Llegué a Aman tea movido por el azar y por tu nombre; Amantea.

Sólo por eso.

Roma me empujaba, me oprimía, se hacía insoportable sin ti. Una mañana llamé al trabajo y me despedí, sin más. Vendí la moto y con lo que me dieron compré una vieja furgoneta Volkswagen. Empaqueté todo y dejé nuestra casa del Vicolo della Volpe[2]. Allí dejé al loco delle mille lire[3]. Mientras cerraba el portón, por una vez, el viejo no pidió nada, sólo sonrió lacónicamente, como intuyendo que me iba muy lejos y para siempre, que no volveríamos a vernos. Puse un billete de cien mil en la mano de aquel pobre perturbado y crucé por última vez Ponte Sisto. Dejé atrás el Trastévere y cinco años de tu vida y de la mía. Roma se fue perdiendo en el retrovisor, difuminándose muy despacio.

Conduje durante horas siguiendo la costa hacia el sur, hasta caer aquí, en el empeine de esta bota gigantesca. Buscando olvidar la última patada. Al pie de la colina, frente al mar, dejaría arder mi rescoldo, me consumiría en una turba de horas lentas y amargas, hasta apagarme, hasta ser sólo ceniza…

Hacía mucho que la vida había perdido su escaso sentido, y yo cerca estuve de perderla tras tu inesperada huida. Casi sentí la paz que conlleva dejar de sentir. En el umbral de la muerte hay un instante, un «lugar» plácido. Llegué a sentirlo. ¿Será por eso que los perros se revuelcan lujuriosamente en ella cuando la olfatean?

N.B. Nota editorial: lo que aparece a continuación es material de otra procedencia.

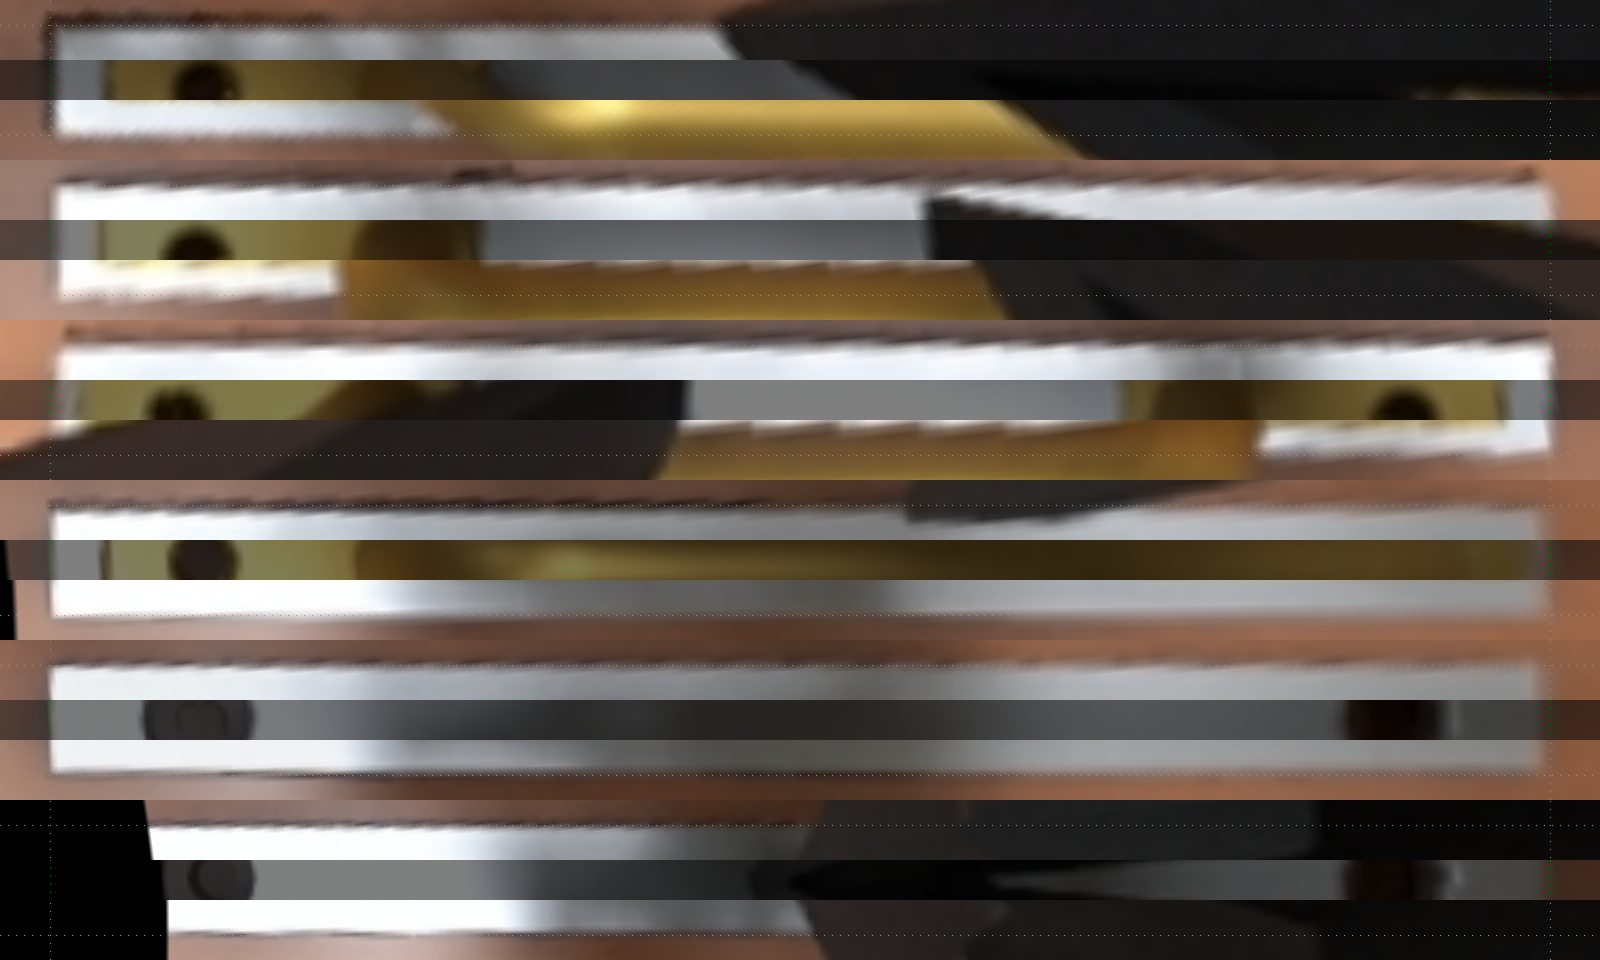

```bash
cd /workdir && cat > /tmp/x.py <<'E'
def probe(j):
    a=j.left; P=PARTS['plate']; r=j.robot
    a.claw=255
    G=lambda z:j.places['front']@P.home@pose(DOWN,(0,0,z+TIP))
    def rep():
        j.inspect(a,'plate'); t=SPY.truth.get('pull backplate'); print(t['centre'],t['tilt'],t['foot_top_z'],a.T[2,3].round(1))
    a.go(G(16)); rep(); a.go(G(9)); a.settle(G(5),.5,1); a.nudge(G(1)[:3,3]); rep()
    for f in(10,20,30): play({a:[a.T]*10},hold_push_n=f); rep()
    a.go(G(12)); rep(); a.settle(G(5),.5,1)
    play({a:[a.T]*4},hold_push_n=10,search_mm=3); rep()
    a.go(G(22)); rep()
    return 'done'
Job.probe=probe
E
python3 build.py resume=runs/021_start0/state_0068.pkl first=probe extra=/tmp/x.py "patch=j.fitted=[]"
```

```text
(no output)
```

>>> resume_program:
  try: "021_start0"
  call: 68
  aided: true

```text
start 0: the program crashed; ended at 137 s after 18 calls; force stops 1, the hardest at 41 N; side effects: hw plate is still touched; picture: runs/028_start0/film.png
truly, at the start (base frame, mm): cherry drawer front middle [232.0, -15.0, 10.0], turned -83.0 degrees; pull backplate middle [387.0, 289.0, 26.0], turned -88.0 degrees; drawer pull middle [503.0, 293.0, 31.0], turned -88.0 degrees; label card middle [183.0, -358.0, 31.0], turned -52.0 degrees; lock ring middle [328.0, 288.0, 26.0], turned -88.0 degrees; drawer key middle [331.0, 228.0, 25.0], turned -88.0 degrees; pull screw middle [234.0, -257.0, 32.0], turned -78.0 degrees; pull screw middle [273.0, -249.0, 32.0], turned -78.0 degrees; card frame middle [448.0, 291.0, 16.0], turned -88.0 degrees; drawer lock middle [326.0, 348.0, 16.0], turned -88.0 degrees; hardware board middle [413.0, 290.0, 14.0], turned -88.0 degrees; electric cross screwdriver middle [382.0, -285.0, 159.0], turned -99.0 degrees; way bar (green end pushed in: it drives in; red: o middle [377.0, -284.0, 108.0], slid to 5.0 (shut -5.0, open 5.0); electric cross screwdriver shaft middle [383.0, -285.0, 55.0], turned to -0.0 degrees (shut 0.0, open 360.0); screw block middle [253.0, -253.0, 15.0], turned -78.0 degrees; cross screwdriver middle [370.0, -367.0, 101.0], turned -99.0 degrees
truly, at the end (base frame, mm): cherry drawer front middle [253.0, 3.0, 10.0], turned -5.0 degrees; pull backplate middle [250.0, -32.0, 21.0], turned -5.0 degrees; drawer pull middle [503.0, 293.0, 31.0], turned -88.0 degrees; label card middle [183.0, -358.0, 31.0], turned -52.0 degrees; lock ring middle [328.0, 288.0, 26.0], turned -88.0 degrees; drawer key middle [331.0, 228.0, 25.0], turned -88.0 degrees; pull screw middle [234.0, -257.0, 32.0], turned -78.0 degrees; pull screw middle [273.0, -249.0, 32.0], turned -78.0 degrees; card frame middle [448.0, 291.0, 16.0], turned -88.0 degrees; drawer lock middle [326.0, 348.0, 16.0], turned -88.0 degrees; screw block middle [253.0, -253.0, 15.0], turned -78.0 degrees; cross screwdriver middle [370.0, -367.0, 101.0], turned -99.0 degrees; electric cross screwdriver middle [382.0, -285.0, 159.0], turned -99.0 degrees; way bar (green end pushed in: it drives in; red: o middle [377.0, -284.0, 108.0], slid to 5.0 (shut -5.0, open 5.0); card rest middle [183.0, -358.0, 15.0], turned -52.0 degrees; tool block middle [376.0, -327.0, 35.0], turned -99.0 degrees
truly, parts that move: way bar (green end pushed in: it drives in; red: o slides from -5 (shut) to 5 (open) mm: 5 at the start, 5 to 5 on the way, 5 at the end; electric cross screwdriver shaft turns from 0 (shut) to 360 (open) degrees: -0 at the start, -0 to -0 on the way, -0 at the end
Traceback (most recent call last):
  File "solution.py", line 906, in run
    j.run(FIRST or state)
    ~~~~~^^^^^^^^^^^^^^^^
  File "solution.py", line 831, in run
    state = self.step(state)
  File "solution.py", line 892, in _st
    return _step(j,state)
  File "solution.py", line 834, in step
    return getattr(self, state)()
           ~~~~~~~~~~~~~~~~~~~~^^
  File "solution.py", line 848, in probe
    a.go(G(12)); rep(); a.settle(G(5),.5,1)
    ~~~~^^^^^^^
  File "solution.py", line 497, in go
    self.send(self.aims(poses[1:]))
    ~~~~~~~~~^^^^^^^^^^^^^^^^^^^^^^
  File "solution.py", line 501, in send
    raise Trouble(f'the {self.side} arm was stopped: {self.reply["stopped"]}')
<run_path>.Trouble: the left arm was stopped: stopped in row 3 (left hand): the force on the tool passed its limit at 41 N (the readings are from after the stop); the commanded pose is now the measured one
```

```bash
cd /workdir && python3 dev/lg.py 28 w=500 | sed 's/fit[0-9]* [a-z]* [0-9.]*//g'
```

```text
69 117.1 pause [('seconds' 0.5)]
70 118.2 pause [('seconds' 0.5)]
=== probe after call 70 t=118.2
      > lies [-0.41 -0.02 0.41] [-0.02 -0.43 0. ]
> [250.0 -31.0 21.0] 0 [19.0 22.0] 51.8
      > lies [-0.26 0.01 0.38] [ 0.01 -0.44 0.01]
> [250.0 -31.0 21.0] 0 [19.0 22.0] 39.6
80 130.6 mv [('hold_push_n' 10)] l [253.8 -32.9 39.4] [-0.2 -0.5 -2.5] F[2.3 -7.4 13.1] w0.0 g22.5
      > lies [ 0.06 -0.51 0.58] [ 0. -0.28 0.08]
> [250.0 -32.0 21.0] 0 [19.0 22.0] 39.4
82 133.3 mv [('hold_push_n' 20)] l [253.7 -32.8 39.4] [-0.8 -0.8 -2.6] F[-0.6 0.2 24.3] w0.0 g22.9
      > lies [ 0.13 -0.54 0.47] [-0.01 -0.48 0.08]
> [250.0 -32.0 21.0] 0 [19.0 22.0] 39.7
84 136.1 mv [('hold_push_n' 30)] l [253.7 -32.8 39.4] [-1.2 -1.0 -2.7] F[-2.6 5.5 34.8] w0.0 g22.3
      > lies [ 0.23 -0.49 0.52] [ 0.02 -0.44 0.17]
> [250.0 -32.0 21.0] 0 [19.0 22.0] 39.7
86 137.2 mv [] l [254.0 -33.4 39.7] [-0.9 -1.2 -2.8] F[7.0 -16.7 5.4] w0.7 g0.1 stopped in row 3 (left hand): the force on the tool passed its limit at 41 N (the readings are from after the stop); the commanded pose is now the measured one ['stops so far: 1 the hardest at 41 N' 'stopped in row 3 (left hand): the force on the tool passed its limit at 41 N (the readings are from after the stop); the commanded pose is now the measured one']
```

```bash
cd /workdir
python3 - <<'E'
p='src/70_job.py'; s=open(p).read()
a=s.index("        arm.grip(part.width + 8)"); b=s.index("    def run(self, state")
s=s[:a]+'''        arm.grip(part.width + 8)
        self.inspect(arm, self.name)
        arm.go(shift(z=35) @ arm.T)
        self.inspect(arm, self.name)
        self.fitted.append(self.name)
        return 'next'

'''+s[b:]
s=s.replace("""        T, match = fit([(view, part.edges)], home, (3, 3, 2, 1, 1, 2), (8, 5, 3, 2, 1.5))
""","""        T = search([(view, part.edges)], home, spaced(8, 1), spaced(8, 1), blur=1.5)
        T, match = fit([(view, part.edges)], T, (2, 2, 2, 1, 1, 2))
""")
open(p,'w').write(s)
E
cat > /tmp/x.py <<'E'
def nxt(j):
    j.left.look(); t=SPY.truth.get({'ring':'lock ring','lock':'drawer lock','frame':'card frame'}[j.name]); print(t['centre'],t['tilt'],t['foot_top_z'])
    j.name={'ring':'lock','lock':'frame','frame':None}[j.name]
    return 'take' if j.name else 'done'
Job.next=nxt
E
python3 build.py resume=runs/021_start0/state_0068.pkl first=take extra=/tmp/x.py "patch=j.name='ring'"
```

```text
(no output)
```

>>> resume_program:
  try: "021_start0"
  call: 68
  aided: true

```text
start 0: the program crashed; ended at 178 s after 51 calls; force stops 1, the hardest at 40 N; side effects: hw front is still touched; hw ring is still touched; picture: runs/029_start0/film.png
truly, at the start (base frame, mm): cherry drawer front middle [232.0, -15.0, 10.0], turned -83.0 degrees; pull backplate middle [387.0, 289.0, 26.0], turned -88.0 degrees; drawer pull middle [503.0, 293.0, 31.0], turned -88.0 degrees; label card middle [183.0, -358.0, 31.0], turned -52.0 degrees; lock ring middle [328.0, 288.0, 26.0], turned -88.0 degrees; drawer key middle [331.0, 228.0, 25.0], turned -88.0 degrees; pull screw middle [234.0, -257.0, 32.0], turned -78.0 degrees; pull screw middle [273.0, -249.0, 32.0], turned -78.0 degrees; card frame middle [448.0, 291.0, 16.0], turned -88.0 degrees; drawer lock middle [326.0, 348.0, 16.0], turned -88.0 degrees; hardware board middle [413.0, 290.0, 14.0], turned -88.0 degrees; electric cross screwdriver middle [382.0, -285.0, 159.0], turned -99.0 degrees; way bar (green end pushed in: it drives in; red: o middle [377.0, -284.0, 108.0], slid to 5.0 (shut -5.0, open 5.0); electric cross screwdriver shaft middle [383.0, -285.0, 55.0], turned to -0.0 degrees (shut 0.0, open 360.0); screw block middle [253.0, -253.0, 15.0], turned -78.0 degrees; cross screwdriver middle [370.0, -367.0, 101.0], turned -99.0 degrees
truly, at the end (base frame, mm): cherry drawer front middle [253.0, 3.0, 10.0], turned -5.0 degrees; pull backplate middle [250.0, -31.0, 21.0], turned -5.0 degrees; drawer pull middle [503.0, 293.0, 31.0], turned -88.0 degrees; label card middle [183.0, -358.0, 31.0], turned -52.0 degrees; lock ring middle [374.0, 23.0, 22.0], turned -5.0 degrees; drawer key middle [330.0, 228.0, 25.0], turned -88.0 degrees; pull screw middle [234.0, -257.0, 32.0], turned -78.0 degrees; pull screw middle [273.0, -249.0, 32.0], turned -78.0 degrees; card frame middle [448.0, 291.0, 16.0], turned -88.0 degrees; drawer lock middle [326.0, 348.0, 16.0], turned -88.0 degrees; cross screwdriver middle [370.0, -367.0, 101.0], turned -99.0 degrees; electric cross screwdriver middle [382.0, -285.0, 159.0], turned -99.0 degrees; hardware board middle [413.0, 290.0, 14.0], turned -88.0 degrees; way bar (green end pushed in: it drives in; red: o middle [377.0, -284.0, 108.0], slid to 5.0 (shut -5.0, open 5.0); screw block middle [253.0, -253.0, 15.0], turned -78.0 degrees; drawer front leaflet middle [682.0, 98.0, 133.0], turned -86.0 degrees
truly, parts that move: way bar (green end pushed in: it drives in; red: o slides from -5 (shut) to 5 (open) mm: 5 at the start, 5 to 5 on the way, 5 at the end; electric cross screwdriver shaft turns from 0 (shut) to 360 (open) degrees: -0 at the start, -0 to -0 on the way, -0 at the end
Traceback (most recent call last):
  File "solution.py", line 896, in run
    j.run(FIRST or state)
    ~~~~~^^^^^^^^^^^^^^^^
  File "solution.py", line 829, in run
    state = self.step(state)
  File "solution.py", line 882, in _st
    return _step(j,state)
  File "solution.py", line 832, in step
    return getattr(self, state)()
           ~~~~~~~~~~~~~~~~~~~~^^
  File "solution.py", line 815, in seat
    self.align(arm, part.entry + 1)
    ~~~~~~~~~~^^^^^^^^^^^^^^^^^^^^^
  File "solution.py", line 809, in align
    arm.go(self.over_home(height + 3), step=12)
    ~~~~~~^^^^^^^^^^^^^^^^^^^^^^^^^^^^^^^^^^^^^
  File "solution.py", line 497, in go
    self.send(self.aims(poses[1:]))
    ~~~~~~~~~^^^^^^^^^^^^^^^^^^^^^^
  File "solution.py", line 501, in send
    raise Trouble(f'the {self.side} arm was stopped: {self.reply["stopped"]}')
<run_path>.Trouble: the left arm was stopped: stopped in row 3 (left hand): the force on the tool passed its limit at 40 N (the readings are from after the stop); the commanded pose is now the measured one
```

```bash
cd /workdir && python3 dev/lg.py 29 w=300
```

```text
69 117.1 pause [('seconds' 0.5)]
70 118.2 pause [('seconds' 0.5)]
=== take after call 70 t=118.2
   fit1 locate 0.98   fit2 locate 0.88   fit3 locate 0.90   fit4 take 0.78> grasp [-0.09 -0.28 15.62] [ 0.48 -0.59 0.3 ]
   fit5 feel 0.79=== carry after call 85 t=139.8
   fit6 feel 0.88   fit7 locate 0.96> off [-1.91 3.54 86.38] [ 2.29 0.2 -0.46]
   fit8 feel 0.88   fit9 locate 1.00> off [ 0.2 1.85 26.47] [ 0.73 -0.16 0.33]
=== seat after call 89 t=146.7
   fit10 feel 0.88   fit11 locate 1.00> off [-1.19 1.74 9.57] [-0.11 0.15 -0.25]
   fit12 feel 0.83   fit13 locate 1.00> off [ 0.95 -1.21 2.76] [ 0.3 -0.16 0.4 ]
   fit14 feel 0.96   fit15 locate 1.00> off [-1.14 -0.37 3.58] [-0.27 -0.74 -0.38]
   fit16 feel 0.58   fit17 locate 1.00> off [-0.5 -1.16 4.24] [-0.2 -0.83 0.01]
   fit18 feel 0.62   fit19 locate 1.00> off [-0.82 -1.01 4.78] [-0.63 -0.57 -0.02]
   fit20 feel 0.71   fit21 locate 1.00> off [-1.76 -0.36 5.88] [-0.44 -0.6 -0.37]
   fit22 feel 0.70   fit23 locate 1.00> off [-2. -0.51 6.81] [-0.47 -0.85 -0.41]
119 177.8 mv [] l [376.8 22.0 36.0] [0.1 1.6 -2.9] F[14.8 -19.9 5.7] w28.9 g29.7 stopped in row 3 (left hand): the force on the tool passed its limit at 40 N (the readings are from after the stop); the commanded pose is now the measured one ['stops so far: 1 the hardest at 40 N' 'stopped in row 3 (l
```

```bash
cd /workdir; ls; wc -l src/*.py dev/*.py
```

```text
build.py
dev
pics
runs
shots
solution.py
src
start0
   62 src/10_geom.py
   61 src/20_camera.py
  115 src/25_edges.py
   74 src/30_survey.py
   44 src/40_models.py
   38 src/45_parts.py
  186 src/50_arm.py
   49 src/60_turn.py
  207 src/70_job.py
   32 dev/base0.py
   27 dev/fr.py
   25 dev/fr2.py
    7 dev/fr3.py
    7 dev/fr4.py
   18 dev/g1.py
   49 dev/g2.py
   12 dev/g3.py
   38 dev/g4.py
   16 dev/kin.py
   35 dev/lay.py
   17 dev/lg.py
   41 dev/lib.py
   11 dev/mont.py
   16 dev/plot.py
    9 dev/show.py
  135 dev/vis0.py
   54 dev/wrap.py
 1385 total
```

Tal vez un día pueda yo retozar serenamente con esa injusta desconocida. La muerte, más poderosa que Dios, que todas las palabras, que todos los deseos. El umbrío límite de todo, el regreso y la partida, el tiempo muerto. Antes, negándola, la vida: sol, mar, clamor y luz, blanca nieve, arena blanca, tus blancos muslos, tus pechos blancos…

Pero he dicho que hoy no volvería a pensar ni escribir sobre el pasado, ¿no? Compraré puerros, uvas y sardinas. Compensaré a Diego por la velada perdida en mis estúpidas lamentaciones.